A travers lui, nous devrions faire face à une reconstruction historique de la renaissance puis du lent déclin de notre pays depuis l'après-guerre jusqu'à nos jours. Comprendre les raisons pour lesquelles nous avons perdu le chemin de la croissance. Si aujourd'hui nous repensons aux cinquante dernières années du siècle dernier, et faisons une comparaison avec le monde d'aujourd'hui, nous nous rendons compte que tout a changé. La vie de cette époque nous semble lointaine non pas par décennies, mais par siècles. Les grandes entreprises de ces années ont disparu, ou ont tellement rétréci qu'ils se confondent avec tous les autres. En politique, les partis ecclésiastiques, c'est-à-dire idéologiques, ont disparu et à leur place il y a des formations personnelles ou des formations basées sur un vaut un (ce qui n'est pas si vrai qu'on décide de changer de nom dans une réunion de quatre personnes) .

Les problèmes qui nous tourmentaient ces années-là, comme la guerre chimique, ou l'opposition entre finance laïque et finance catholique, se sont évanouis. Ainsi qu'en général nous ne sommes plus en proie à l'hyperflation. Nous sommes dans un monde totalement différent. Le protagonisme individuel impulsé par les réseaux sociaux a démoli les anciennes classes dirigeantes, qui avaient certes beaucoup de torts, mais ont laissé un vide à leur place. Pourtant, petit à petit, la conviction s'impose qu'une vraie démocratie ne peut vivre sans une classe dirigeante digne d'avoir la confiance de la majorité des citoyens.

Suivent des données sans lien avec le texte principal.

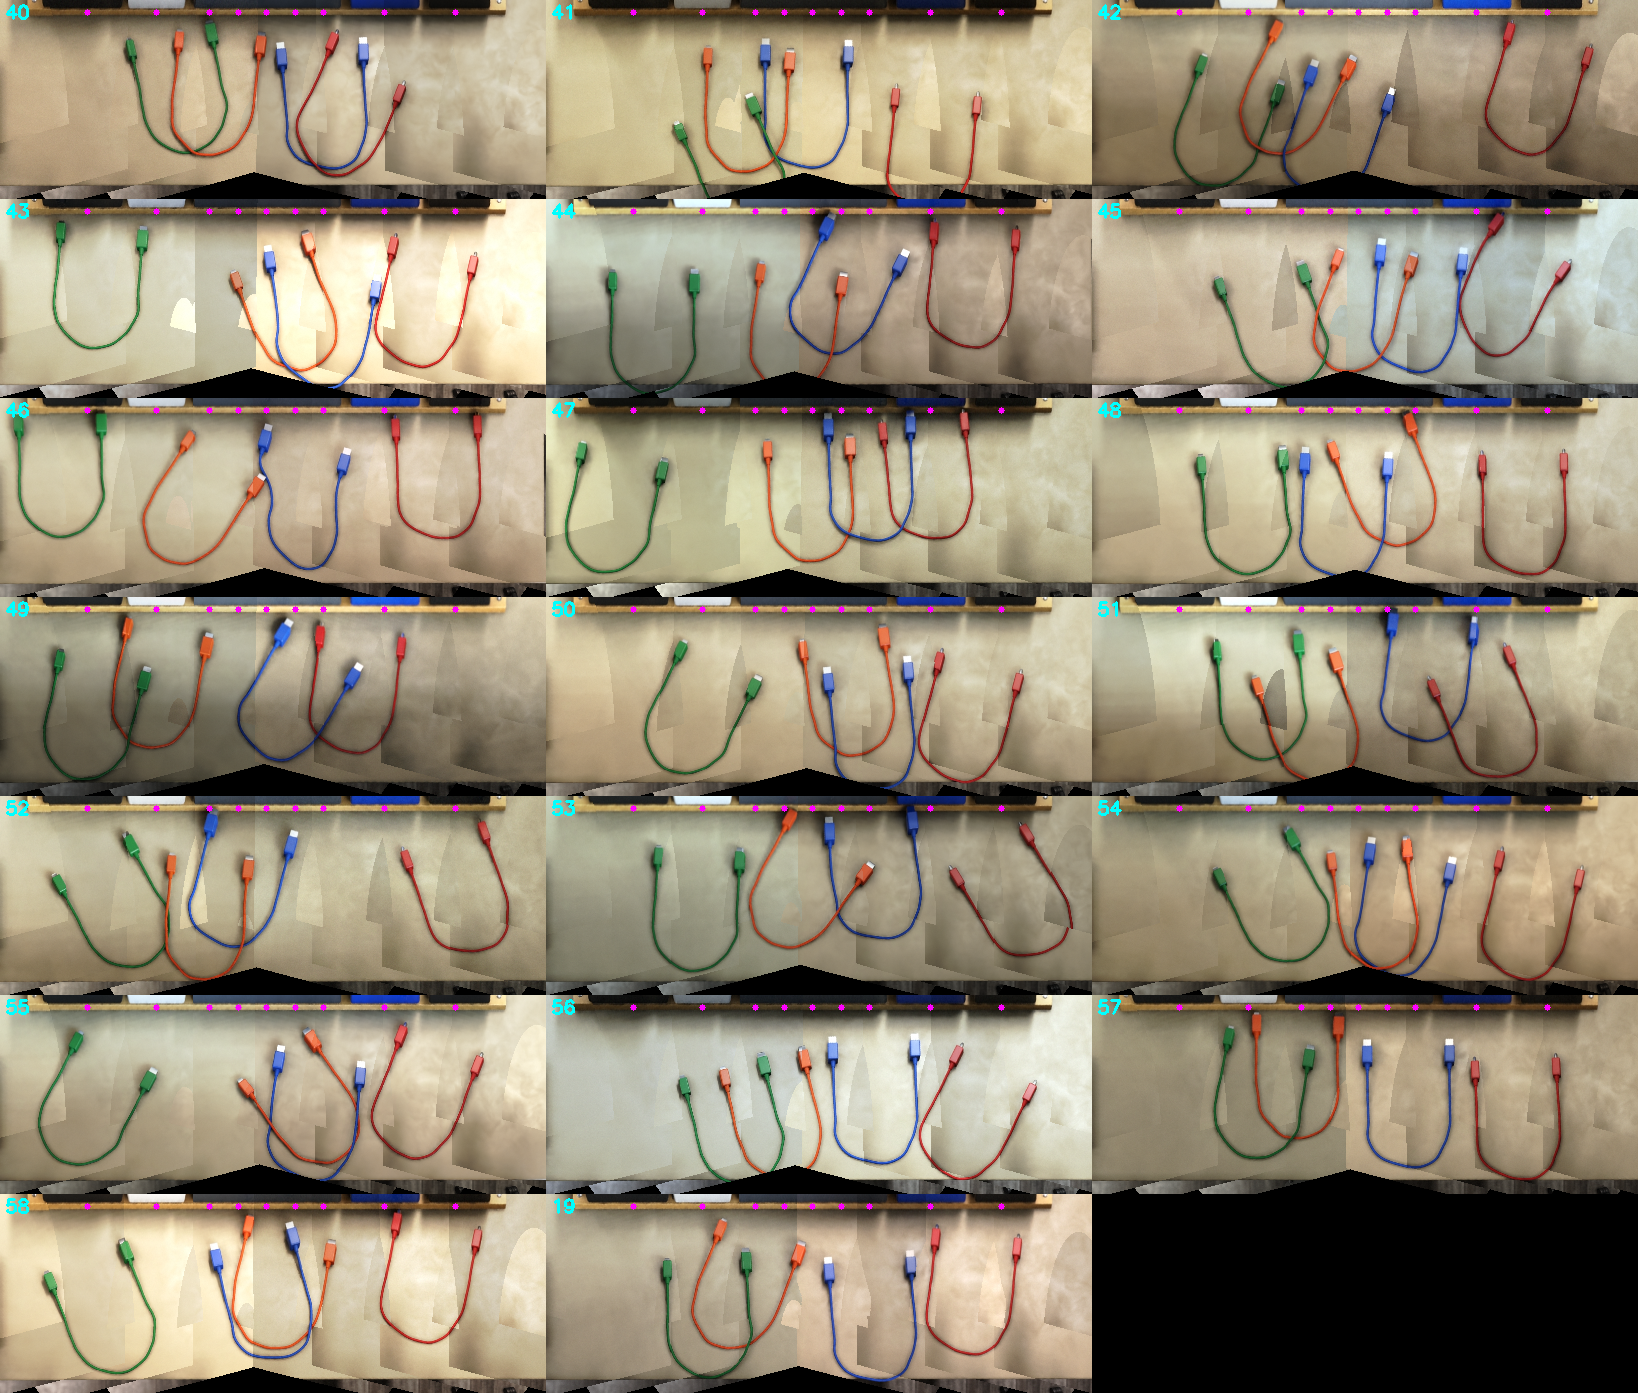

Et c'est là, peut-être, la leçon la plus durable que l'on puisse tirer de la figure d'Avvocato Agnelli, un homme d'un autre siècle, mais qui nous rappelle que la fonction de manager est indissociable de la prise de responsabilité, du sens de devoir et de courage face aux dangers.

Ici, voulant qualifier la figure d'Agnelli d'un seul adjectif, on peut dire qu'il s'agissait un homme courageux.